Here are some things that you and your like-minded colleagues might try to do:
- underfund schools so that they can’t keep up with operational costs, will struggle to meet educational mandates, and will have to reduce personnel (bonus: fewer union members!)
- maintain claims about ‘fiscal accountability’ and future revenue concerns, even when they require ignoring strong revenue generation and projections
- reduce existing revenue streams in order to bolster claims of fiscal hardship (bonus: less government!)
- employ bait-and-switch funding mechanisms that supplant rather than supplement and/or disappear at the last minute
- ignore legal requirements to timely establish school funding levels that would allow districts to adequately plan and budget
- implement new, supplemental ‘bread and circuses’ initiatives (say, STEM or financial literacy) that distract the general public from the year-to-year erosion of base school funding
- give as little policy attention as possible to the known educational needs of students who live in poverty or don’t speak English as their primary language (and thus struggle academically), even as those student and family populations increase markedly within the state
- deflect the blame for your underfunding of schools by alleging schools’ inefficiency and superintendents’ mismanagement
- frequently change state standards and assessments and/or make them more difficult so that educators and students struggle to keep up and have less chance of hitting the moving targets
- use selective data (say, NAEP scores) to manufacture educational crises that feed your rhetoric of public school failure
- create school grading and ranking schemes that shame struggling schools, demoralize the educators within them, and alarm parents
- implement teacher evaluation schemes that are guaranteed to be unfair, demoralize educators, and confuse the public
- pitch tax credits and private/religious school vouchers or ’scholarships’ (‘money that will follow students in their backpacks’) to the general public as natural recourses to the failures of public schools
- write legislation that expands public school alternatives such as charters or homeschooling, particularly ones that can siphon funds away from public schools
- create double-standard school and educator ‘accountability’ provisions that apply to public schools but not non-public alternatives
- accept policy proposals, money, and political influence from seemingly anyone other than actual educators
- affiliate with anti-public-school organizations (say, ALEC) that will feed you ‘model’ legislation proposals, connect you with successful players and tactics from other states, and provide ongoing encouragement to stay the course
- hold yearly education summits at which educators can only listen passively to carefully-vetted speakers who feed your desired agendas
- publicly dismiss, disparage, intimidate, or try to silence educators, parents, researchers, and others who speak out against your policies
and so on, year-after-year, all under the guises of ’transparency’ and ‘accountability’ and ‘global competitiveness.’ Heck, you might even co-opt the journalists that used to ask tough questions about your educational policymaking (by, say, hiring them).

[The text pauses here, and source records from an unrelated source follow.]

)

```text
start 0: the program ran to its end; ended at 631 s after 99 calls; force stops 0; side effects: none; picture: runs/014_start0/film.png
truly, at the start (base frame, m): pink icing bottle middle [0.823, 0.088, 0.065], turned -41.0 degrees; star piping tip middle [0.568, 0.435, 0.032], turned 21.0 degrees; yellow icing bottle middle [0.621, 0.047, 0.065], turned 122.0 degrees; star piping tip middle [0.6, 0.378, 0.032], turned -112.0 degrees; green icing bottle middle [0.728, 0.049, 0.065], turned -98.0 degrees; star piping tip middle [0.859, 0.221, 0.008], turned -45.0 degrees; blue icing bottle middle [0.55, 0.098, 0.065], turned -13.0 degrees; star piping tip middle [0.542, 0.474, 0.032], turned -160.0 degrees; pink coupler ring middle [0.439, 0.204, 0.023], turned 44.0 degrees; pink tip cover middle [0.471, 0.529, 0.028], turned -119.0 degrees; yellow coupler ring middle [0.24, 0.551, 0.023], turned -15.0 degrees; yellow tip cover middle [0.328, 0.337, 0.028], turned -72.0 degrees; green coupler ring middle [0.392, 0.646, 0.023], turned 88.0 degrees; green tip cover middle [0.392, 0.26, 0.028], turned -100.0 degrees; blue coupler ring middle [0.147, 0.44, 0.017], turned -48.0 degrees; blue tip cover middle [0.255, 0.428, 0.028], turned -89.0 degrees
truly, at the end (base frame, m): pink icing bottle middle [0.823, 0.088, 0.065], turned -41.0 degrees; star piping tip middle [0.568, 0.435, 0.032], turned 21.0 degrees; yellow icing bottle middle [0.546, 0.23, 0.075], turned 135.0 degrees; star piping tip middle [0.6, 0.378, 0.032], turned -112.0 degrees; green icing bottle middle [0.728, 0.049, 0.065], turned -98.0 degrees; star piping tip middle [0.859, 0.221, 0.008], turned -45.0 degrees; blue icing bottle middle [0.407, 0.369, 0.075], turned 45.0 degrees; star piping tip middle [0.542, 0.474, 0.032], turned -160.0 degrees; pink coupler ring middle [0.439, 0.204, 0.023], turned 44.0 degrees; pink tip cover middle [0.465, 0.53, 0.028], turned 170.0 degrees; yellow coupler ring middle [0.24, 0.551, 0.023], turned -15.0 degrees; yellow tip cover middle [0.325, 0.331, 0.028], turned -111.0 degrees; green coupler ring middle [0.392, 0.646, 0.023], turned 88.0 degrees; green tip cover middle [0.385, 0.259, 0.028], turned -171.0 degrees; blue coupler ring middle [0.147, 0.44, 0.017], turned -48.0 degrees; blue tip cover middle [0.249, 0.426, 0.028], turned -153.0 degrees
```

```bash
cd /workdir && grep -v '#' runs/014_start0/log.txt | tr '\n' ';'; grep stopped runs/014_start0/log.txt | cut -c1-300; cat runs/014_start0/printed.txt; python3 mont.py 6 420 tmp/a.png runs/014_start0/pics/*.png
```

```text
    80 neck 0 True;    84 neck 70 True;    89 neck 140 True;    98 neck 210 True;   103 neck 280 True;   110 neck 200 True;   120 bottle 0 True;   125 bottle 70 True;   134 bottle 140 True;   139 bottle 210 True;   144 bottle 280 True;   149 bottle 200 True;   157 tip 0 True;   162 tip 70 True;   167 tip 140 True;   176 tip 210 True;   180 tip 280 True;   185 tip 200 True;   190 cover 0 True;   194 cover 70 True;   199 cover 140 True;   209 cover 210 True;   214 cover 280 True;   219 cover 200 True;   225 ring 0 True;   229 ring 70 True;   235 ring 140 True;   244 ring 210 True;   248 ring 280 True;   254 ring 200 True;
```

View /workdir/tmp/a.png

Here in Iowa? Checkmarks on all fronts, I believe (and we’re not as bad as many other states). There’s an evolving playbook out there, folks, and we’re seeing it being implemented in every state.
More of this to come in the years ahead… Do you care? If so, what will you do about it?
Image credit: Pine box, Todd Ehlers
My tweet about “painless euthanasia” was tongue in cheek as I all for reforming schools but there has to be systemic reform and a paradigm shift, a la Ken Robinaon.
S.O.S. just won’t cut it any longer with students and teachers who are eager for more innovation, creativity, hands-on, experiential learning. We’ve got to get out of the “classroom” mind set and stop doing the same thing over and over and expecting different results. Most people know that’s the definition of insanity. Thanks for your post, most needed!
Scott,
Unfortunately here in Kansas, Gov. Brownback and his hand selected bunch of cronies in the legislature have taken this game to a whole new level that would make even Koch Industries get out a notebook and pen. Here, our state supreme court has ruled more than once that our schools are underfunded…which happens to BREAK THE LAW as we have a constitutional mandate to fund schools fairly in Kansas.
I often wonder how it is possible for those in the legislature and Gov. office to willfully and purposely break the law. Any other citizen would be hauled off to jail. They get re-election funds instead from those who stand to gain from these kinds of policies.
The state has been sued more than once by school districts, and lost each time. Yet here we are, with funding levels by next year reaching the staggering level of 17% BELOW where it was before the recession started. Factor in inflation during that time, and schools are all but screwed.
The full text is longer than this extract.